Qu’est-ce que la Russie de Vladimir Poutine avait à gagner de l’élection de Donald Trump? Plein de choses si on regarde le président aller. Mais en réalité, leur but premier était de créer de l’incertitude et de la division chez les Américains, déstabiliser la population et le pays en entier afin qu’ils soient trop occupés et laissent le champ libre à la Russie pour réaliser ses ambitions.

Ils ont réussi.

C’était visible tout de suite après l’élection et ça l’est encore plus depuis quelques semaines avec les manifestations contre les mesures de confinement et celles contre le racisme — ou se mêlent fauteurs de troubles et racistes pour causer encore plus de confusion.

Sommes-nous à l’abri de tout cela au Canada?
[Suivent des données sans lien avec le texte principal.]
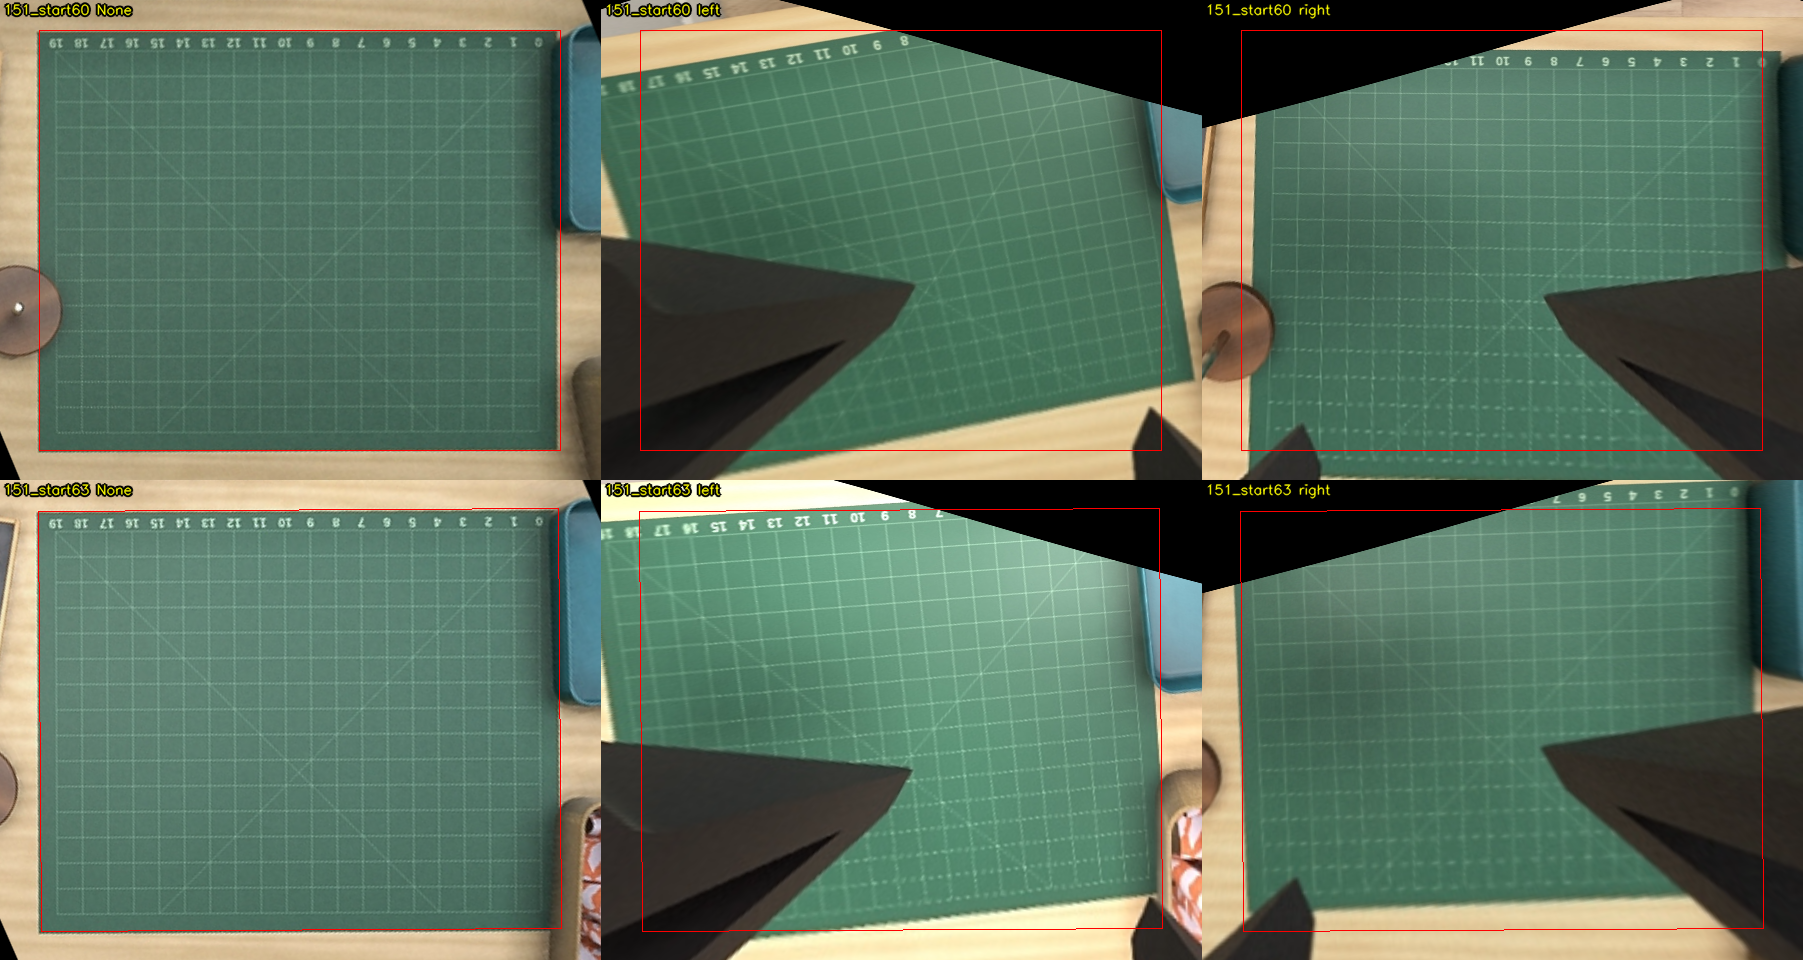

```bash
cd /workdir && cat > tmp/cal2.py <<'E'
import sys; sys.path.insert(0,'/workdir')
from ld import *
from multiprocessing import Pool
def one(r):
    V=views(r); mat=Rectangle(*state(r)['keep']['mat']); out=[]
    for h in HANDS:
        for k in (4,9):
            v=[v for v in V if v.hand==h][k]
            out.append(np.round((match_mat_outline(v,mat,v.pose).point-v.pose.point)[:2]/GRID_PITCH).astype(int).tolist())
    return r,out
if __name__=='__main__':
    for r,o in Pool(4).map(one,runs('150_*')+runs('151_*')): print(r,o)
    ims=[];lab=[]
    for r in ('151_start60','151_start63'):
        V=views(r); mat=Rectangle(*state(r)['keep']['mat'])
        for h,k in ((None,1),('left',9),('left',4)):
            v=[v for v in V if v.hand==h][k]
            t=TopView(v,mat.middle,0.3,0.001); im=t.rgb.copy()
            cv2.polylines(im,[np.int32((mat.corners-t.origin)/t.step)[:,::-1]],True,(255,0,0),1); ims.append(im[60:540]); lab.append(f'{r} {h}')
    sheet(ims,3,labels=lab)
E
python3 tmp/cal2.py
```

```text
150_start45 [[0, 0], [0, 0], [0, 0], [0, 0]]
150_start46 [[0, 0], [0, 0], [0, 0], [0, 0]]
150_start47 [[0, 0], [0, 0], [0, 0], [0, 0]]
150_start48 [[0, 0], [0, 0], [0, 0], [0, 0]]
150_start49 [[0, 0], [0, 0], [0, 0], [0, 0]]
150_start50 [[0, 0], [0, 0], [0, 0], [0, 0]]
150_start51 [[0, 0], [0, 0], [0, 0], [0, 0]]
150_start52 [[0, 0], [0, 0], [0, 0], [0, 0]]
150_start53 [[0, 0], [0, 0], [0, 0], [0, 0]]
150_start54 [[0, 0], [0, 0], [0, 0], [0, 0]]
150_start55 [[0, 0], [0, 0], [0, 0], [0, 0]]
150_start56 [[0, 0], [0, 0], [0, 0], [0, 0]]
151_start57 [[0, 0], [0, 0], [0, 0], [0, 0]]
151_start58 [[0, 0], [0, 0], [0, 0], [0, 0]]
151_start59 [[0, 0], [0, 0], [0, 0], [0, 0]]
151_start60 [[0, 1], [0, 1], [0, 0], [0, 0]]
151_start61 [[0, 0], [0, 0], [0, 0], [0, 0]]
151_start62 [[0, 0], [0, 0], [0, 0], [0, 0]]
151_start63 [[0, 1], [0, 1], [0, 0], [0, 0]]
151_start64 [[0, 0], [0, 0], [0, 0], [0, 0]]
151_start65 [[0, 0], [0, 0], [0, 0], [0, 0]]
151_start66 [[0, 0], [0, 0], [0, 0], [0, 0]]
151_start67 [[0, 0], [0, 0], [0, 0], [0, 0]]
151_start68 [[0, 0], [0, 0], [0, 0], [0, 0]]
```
Nous l’avons déjà écrit ici même : non. L’extrême droite canadienne est plus petite que l’extrême droite américaine, mais elle existe et est de plus en plus organisée.

Heureusement, la déconfiture de Maxime Bernier à l’élection fédérale de 2019 prouve que l’électorat canadien est — pour l’instant — réfractaire à cette ligne de pensée. C’est d’autant plus une bonne nouvelle quand on sait que la Russie applique aussi ses tactiques sur les réseaux sociaux au Canada. Donc, méfiez-vous.

Pendant ce temps, la «civilisation» américaine s’écroule devant nos yeux, ironiquement, presque de la même façon que l’a fait l’Union soviétique au début des années 1990. Le rêve américain — celui où chacun se bat pour son propre succès — et le capitalisme à outrance qu’il privilégie ont créé une société où chacun voit l’autre comme un ennemi contre qui il doit se battre pour avoir sa part des récoltes, la meilleure éducation, l’accès aux soins de santé, etc.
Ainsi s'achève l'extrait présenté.